LONDON - HSBC Holdings and Bank of Communications (BoCom) plan to transfer their joint credit card activities in China into a new company to tap into expected strong growth in the world's most populous country.

The joint venture will extend an existing co-operation agreement between HSBC and BoCom's Pacific Credit Card unit, which has 11 million cards in issue.

HSBC, Europe's biggest bank, has been a strategic investor in BoCom since 2004 and holds a 19 percent stake.

China's credit card industry is relatively underdeveloped, with such debt accounting for just 3 percent of banks' overall loan books. Banks had issued a total of 162.6 million credit cards by the end of June, up 33 percent from a year earlier, the central bank said.

HSBC said despite growth in recent years, penetration remained low with only 0.11 cards in issue per person.

The joint venture will tap a market which is expected to see exponential growth in the coming years particularly, HSBC said in a statement. It said of 1.8 billion cards issued by 235 issuers in 2008, over 90 percent were ATM or debit cards with no revolving credit line.

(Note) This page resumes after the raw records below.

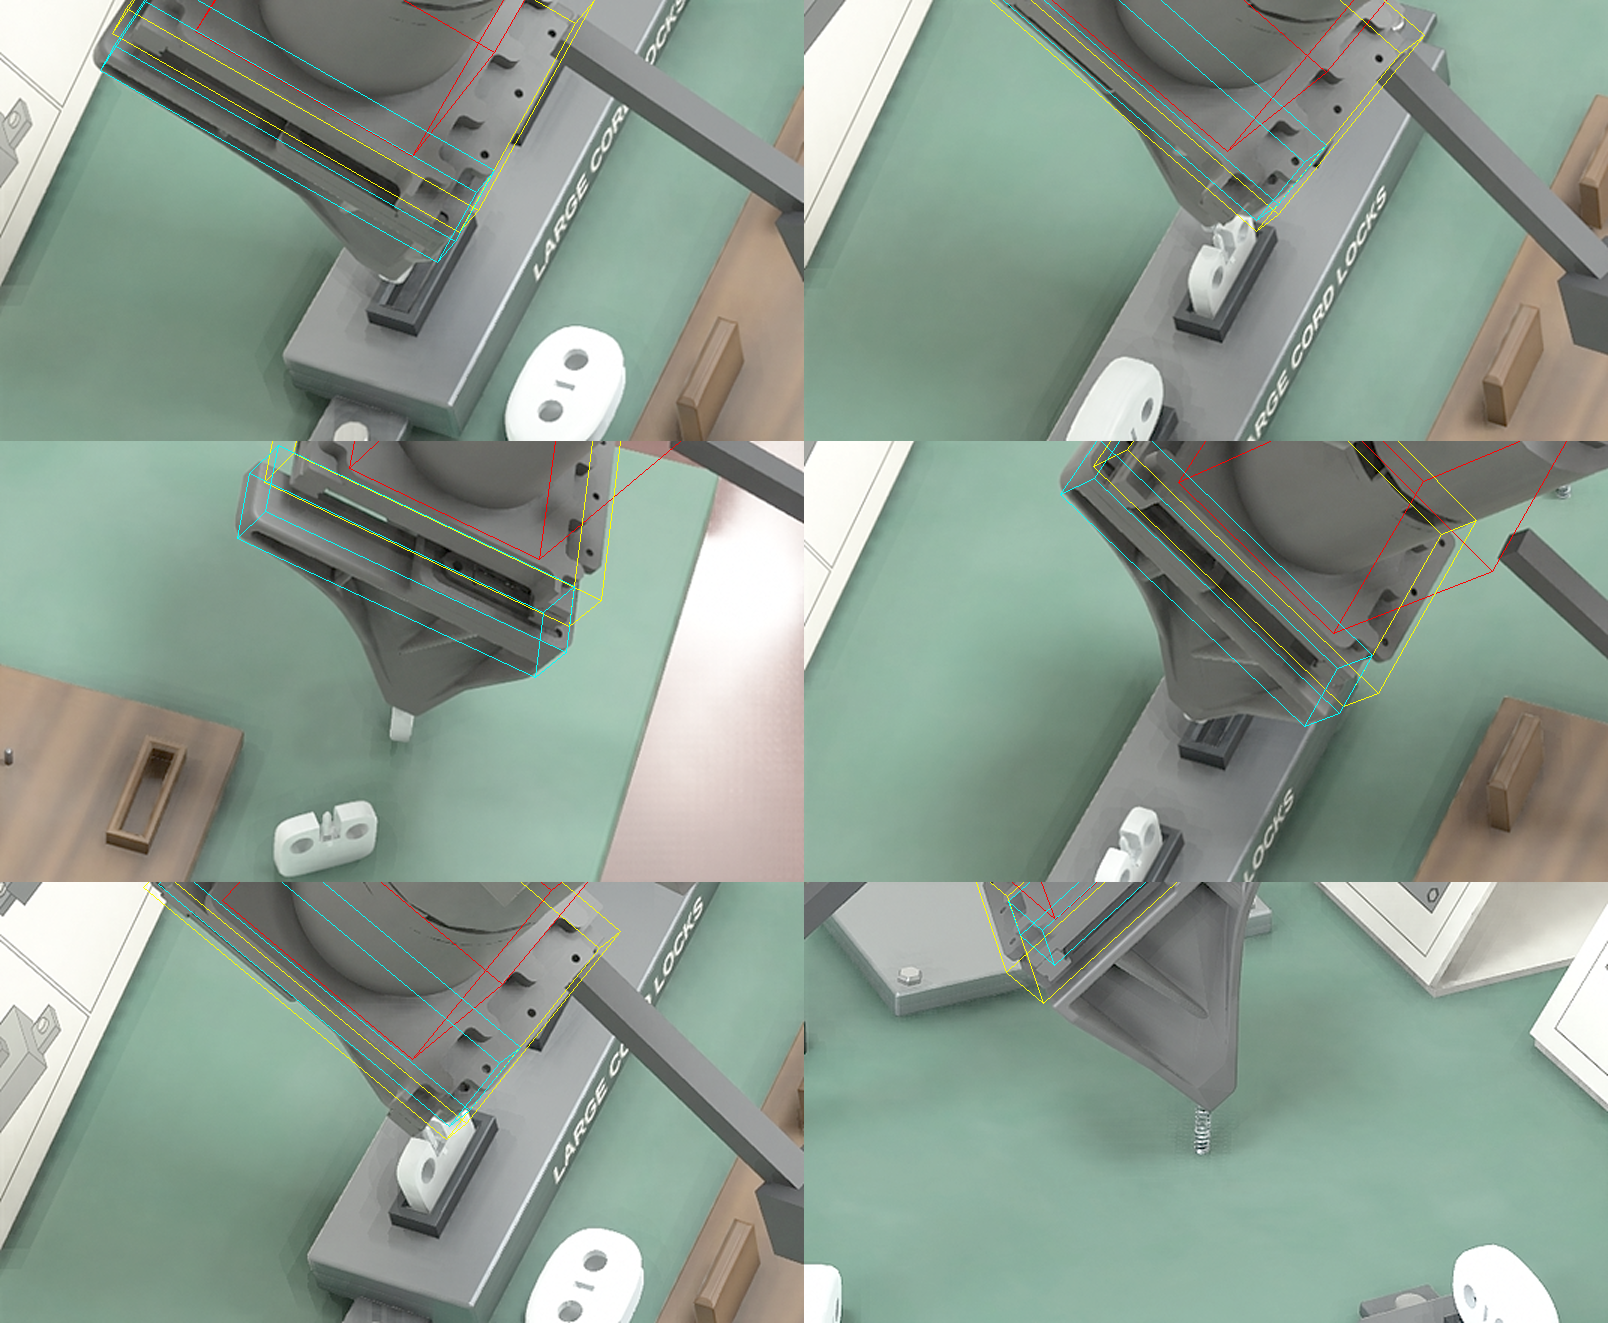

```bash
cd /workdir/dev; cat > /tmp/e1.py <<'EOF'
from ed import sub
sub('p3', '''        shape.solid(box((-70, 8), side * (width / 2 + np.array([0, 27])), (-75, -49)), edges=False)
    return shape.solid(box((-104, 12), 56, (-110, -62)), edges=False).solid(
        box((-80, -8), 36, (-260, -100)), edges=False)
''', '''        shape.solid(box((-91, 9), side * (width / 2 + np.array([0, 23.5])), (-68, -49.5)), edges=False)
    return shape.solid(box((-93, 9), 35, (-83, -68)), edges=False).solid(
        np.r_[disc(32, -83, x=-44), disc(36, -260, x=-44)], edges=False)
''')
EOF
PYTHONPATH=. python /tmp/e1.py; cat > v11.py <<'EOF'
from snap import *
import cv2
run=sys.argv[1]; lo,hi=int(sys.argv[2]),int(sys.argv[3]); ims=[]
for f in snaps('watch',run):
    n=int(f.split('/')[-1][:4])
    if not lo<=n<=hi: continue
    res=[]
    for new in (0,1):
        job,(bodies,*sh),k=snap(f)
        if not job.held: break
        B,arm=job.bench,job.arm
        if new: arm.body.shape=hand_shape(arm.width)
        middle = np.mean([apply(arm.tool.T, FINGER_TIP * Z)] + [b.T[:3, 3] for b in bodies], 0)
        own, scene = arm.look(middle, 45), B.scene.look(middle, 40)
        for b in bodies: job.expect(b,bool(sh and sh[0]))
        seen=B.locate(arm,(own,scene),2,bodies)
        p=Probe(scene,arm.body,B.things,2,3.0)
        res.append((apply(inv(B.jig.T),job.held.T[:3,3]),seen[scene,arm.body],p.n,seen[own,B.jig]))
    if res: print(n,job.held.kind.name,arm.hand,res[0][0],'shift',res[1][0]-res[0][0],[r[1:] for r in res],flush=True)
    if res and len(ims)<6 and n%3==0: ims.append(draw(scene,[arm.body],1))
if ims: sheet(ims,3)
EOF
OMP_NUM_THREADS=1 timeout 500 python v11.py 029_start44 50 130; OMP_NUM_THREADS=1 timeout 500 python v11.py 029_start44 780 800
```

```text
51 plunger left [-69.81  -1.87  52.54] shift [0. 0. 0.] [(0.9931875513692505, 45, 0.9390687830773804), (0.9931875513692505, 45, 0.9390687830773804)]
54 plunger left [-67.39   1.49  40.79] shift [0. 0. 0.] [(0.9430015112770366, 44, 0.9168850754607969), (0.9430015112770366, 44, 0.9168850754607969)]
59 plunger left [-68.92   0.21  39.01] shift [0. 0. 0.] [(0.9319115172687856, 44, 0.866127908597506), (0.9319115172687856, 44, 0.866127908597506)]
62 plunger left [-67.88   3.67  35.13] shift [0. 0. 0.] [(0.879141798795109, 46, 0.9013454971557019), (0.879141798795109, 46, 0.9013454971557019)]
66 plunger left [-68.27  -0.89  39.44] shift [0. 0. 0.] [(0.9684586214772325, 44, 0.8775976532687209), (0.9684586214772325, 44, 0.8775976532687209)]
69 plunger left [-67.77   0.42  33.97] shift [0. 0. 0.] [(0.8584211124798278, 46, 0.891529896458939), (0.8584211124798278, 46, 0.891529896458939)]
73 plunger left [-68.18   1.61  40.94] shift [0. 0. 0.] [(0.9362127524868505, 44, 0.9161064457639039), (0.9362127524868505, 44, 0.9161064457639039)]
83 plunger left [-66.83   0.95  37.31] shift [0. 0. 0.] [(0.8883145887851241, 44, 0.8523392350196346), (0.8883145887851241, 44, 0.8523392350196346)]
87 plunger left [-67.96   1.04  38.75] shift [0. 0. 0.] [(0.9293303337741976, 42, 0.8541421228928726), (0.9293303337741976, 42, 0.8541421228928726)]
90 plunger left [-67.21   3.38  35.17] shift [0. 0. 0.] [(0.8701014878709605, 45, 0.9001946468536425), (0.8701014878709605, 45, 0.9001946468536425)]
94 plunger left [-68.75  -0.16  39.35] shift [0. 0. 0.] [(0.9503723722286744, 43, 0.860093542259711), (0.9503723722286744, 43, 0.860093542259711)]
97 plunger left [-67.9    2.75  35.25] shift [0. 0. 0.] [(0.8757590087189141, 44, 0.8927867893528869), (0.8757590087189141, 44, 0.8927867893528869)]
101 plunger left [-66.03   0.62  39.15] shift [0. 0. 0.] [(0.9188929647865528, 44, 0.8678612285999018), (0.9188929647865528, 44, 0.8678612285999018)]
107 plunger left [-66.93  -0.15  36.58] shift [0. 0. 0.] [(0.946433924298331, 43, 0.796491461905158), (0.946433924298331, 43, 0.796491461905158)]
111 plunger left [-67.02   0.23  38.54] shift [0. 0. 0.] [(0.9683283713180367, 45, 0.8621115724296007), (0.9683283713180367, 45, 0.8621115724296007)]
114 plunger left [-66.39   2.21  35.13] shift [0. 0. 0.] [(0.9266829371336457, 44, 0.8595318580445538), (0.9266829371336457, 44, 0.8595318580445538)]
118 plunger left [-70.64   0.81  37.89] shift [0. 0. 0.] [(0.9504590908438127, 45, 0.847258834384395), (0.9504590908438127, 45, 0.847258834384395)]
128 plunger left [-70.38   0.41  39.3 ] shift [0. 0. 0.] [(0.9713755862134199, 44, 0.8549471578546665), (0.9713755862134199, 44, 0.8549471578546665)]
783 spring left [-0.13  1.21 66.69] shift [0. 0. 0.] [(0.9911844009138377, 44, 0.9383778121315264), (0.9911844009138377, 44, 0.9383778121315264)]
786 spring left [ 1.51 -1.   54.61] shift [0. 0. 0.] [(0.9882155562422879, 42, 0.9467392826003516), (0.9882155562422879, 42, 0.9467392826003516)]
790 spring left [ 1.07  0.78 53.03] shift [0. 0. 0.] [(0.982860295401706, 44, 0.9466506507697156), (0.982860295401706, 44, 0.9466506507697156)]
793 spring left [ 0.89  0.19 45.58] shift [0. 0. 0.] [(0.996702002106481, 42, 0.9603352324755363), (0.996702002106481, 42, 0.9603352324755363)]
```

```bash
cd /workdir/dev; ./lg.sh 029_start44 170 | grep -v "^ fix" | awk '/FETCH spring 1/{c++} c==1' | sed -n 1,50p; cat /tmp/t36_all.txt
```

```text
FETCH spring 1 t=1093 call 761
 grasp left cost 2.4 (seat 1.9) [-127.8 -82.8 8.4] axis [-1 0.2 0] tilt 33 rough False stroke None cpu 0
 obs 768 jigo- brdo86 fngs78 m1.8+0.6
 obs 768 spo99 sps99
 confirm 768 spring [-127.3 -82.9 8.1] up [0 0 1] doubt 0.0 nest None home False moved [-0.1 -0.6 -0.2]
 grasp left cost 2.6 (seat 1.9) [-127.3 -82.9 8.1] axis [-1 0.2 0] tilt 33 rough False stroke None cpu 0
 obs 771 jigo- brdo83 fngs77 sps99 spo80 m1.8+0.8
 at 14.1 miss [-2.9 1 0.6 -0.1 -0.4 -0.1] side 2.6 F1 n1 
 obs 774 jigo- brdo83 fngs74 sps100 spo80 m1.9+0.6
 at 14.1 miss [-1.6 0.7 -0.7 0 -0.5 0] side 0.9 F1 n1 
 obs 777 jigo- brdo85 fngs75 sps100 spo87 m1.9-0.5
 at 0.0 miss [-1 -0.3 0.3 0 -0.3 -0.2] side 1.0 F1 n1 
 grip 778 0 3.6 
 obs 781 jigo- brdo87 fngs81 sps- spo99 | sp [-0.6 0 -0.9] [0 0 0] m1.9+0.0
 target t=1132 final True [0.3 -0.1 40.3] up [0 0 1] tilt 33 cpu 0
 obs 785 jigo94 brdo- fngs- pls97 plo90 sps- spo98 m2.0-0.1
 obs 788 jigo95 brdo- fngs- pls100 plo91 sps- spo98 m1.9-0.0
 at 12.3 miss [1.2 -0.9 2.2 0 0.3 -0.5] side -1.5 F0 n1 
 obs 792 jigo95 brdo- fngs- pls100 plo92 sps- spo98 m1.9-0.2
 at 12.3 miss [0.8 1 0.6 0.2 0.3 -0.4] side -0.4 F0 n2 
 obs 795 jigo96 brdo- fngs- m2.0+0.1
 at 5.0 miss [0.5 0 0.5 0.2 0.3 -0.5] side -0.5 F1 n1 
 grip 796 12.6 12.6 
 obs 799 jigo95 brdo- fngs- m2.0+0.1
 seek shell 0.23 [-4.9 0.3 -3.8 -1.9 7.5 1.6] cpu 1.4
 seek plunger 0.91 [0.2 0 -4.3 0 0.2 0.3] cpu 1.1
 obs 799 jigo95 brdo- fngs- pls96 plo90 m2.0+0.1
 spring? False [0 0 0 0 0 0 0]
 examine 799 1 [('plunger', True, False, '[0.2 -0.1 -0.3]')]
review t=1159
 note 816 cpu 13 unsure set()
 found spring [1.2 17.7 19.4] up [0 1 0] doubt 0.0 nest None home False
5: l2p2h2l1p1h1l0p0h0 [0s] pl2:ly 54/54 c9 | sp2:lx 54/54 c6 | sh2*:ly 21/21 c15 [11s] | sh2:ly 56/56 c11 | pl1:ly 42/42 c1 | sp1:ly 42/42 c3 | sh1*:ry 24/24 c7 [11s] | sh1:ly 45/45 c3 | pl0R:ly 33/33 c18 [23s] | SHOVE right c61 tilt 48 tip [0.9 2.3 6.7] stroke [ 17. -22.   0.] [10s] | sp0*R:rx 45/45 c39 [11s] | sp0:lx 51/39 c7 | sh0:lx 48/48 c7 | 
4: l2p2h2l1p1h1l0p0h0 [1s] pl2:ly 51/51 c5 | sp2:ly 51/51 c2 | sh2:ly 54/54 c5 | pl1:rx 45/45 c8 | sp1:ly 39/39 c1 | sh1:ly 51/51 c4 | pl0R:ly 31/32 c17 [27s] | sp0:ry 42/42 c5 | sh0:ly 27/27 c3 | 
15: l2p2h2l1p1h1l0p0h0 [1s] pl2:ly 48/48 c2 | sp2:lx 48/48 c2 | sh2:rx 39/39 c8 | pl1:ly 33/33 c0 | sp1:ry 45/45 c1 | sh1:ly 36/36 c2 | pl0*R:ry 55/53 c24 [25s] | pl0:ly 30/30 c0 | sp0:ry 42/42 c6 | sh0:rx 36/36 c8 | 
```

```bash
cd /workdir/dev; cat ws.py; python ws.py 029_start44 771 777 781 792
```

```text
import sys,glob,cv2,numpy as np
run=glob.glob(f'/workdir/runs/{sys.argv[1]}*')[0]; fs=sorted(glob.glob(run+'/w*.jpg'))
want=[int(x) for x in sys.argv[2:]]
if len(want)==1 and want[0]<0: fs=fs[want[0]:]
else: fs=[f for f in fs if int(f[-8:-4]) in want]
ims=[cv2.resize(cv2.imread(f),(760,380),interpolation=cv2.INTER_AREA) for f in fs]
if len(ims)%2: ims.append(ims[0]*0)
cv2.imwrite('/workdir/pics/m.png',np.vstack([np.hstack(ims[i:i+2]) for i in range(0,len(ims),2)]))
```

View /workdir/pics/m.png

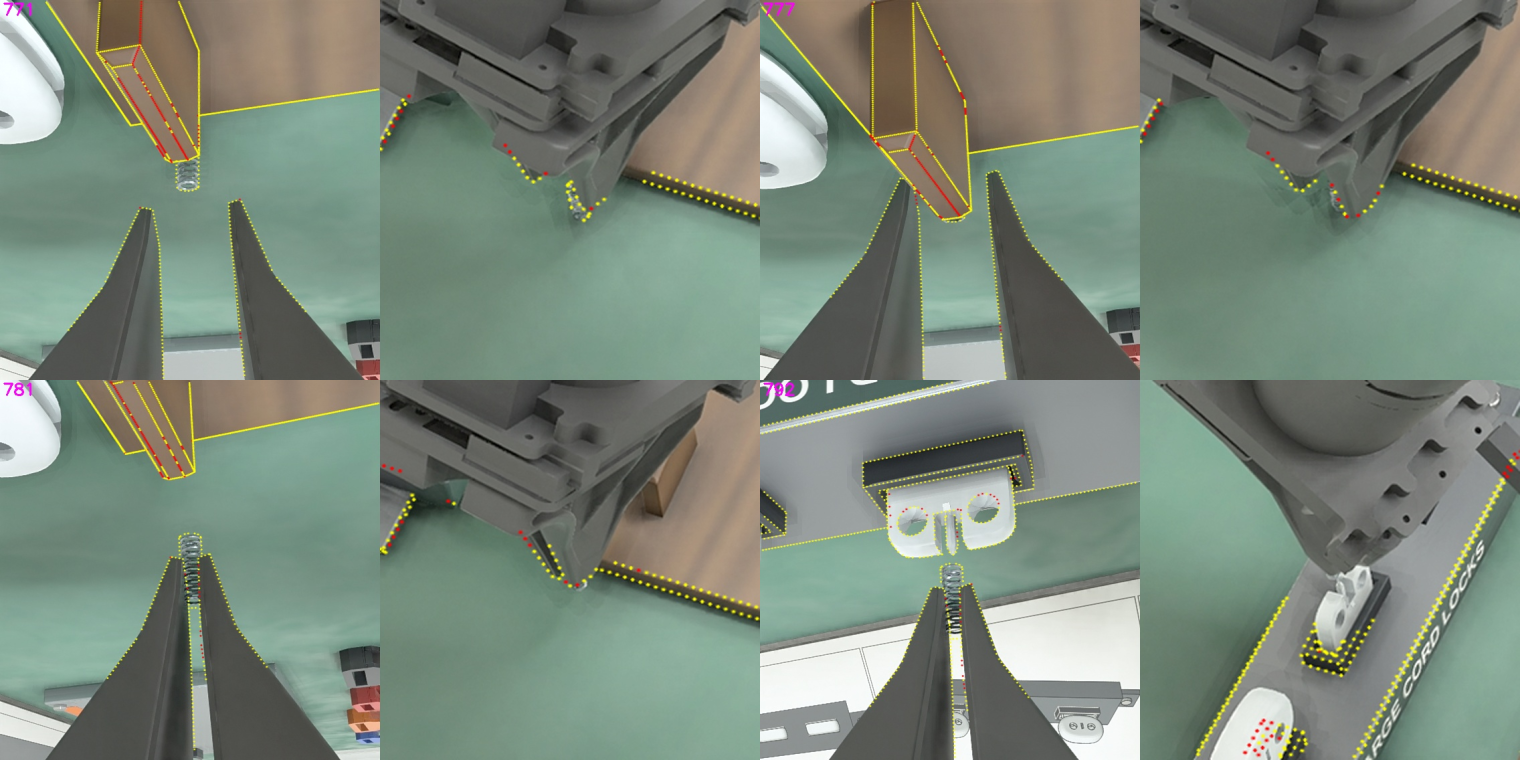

The proposed joint venture, provisionally named Bank of Communications & HSBC Pacific Credit Card Co., is expected to have an initial registered capital of 2.5 billion yuan ($366 million).

BoCom will inject 2 billion yuan ($293 million) for an 80 percent stake in the joint venture, while HSBC will pay 1.16 billion yuan for its 20 percent interest in the share capital, the two sides said.

BoCom, China's fifth-largest lender, on Wednesday posted a flat quarterly net profit as lower margins offset the benefit of loan expansion. [ID:nSHA292778]

(Reporting by Steve Slater in London and Douglas Young in Hong Kong; editing by John Stonestreet)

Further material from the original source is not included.